Porque, para os jovens retratados na obra, "parece mais fácil resignarem-se, mesmo sendo eles de alguma forma resistentes, no sentido em que não eram afetos à situação, eram desafetos, eram resignados, quase todos eles", disse.

À exceção de Vianello, que está preso e só aparece mais tarde, na ação, assim como um 'camisa negra' fascista, Briganti, que vai aliciar um dos elementos do grupo.

Os jovens da peça passam a vida a questionar-se o que os mantém firmes e incorruptíveis, acabando por admitir que o fazem por incapacidade e por desinteresse, referiu Joana Craveiro.

"Eles estão sempre a questionar porque é que não se juntam ao regime, e eu acho que é [uma questão] muito atual, porque esta ideia dos fascismos velhos e novos não desapareceu, não vai desaparecer, faz parte das nossas lutas constantes como civilização", frisou a autora do texto que também dirige o espetáculo.

Esta "ideologia tão volátil, que se alimenta desses ressentimentos e dessa ignorância e que depois não vai fazer nada disso que as pessoas acham que vai fazer", referiu.

As pessoas, porém, "caem nessa ilusão, porque é mais fácil acreditar que alguém nos vem salvar e curar todos os males com promessas, muitas vezes vazias e vãs, e absolutamente irreais, já para não falar de preconceitos, xenofobia, ultranacionalismos e isso tudo, que são marcas muito constantes", enfatizou.

Esta é uma "imposição a que temos vindo a assistir em vários estados democráticos", "não só em Portugal, como noutros países, muitos deles da Europa" e para a qual Joana Craveiro sublinhou que "temos de estar muito alerta".

"E não nos podemos demitir do nosso papel de constantemente contrapor, estudar, dialogar, contrariar e lutar contra, até ao limite", até ao fim, até ao momento em que a ameaça se torna "uma situação atentatória dos direitos humanos", concluiu.

Questionada sobre se "A cidade das flores" -- título do livro que Fanzio está a escrever e que só se sabe quase no final do romance homónimo de Abelaira -, Joana Craveiro acredita que "sim", que ela existe, porque atirar as ilusões para futuros é sempre uma forma "escapista".

Com texto e direção de Joana Craveiro, "Juventude inquieta" é uma criação conjunta e interpretada por David dos Santos, Estêvão Antunes, Francisco Madureira, Gonçalo Martins, Gustavo Vicente, Inês Minor, Inês Rosado, João Raposo Nunes, Sara Ferrada, Simon Frankel, Tânia Guerreiro, Tozé Cunha e Violeta D'Ambrosio.

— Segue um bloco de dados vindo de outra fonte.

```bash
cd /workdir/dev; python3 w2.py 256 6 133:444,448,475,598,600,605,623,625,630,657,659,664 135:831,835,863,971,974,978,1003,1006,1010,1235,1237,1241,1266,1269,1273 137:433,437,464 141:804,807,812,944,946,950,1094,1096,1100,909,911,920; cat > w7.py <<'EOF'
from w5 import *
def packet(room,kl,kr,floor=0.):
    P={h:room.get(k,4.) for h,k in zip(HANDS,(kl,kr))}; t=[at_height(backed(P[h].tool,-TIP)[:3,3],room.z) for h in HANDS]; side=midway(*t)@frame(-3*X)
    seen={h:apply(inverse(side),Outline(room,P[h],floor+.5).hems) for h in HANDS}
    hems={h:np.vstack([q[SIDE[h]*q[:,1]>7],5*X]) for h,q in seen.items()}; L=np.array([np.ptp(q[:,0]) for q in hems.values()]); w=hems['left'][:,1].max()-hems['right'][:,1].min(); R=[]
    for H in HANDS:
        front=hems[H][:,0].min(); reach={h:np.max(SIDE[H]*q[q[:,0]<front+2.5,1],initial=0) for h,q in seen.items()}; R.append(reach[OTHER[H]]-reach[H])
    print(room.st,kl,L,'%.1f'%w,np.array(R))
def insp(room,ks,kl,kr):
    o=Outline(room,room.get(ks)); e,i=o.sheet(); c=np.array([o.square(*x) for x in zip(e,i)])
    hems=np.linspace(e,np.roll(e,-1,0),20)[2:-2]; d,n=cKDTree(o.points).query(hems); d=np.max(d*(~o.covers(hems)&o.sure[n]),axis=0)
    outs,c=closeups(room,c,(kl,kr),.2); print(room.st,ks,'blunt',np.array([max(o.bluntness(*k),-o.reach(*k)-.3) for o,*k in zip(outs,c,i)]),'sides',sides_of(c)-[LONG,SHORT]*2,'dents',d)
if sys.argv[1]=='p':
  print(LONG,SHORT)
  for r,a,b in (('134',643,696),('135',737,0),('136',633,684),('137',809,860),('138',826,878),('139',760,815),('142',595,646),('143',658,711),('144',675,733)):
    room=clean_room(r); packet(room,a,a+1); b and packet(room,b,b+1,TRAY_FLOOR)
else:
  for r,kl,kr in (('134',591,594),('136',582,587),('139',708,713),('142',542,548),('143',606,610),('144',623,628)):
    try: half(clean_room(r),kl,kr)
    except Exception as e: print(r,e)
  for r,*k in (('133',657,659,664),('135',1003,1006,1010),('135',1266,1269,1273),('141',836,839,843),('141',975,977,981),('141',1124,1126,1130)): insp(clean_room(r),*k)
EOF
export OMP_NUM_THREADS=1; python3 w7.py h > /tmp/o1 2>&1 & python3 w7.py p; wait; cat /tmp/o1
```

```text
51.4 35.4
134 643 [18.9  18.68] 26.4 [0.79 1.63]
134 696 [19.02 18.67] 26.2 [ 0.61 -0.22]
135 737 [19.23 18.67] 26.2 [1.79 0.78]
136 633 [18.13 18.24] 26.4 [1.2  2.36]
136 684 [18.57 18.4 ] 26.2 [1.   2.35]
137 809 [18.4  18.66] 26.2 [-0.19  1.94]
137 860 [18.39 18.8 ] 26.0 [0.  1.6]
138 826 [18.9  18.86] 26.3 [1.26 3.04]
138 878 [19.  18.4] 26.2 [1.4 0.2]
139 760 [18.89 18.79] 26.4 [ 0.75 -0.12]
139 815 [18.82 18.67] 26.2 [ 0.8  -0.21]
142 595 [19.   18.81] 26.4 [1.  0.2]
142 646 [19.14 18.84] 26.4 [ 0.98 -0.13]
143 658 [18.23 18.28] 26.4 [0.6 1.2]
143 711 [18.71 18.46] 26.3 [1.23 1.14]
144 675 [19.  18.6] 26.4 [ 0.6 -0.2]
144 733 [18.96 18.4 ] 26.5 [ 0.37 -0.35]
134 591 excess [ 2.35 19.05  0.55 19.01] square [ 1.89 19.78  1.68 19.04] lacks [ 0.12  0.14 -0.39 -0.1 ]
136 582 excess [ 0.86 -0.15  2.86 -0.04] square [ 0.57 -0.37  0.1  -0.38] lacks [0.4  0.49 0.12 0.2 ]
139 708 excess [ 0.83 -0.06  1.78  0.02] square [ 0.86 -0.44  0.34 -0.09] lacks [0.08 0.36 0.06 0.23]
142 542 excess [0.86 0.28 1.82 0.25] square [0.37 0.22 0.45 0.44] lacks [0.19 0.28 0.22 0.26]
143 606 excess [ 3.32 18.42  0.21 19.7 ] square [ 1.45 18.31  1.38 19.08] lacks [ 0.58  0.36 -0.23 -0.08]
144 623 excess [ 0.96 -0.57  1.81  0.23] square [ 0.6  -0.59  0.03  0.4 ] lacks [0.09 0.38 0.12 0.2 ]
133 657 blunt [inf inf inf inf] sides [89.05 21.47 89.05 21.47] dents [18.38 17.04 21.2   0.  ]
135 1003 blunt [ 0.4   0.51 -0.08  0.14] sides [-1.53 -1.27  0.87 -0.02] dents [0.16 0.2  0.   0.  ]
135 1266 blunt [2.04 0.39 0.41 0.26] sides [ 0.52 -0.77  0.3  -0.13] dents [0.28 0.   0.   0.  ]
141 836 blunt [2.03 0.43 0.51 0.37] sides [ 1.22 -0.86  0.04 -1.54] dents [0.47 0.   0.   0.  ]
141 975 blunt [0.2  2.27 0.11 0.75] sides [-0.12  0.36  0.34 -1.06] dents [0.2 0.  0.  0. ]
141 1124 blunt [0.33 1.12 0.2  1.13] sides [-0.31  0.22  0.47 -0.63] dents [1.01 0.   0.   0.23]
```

A música e o espaço sonoro são de Francisco Madureira, a cenografia, de Carla Martinez, os figurinos, de Tânia Guerreiro, e a conceção visual, realização e imagem de João Paulo Serafim.

O desenho de luz é de João Cachulo, o de som, de Pedro Baptista e Sérgio Milhano, e a operação vídeo de Henrique Antunes, que também deu assistência à encenação.

Na sala Garrett, "Juventude inquieta" pode ser vista até 31 de outubro, com espetáculos de quarta-feira a sábado, às 19:00, e, aos domingos, às 16:00.

No dia 17, após a representação, há uma conversa com os artistas; no dia 24, a sessão terá interpretação em Língua Gestual Portuguesa e, no dia 31, terá audiodescrição.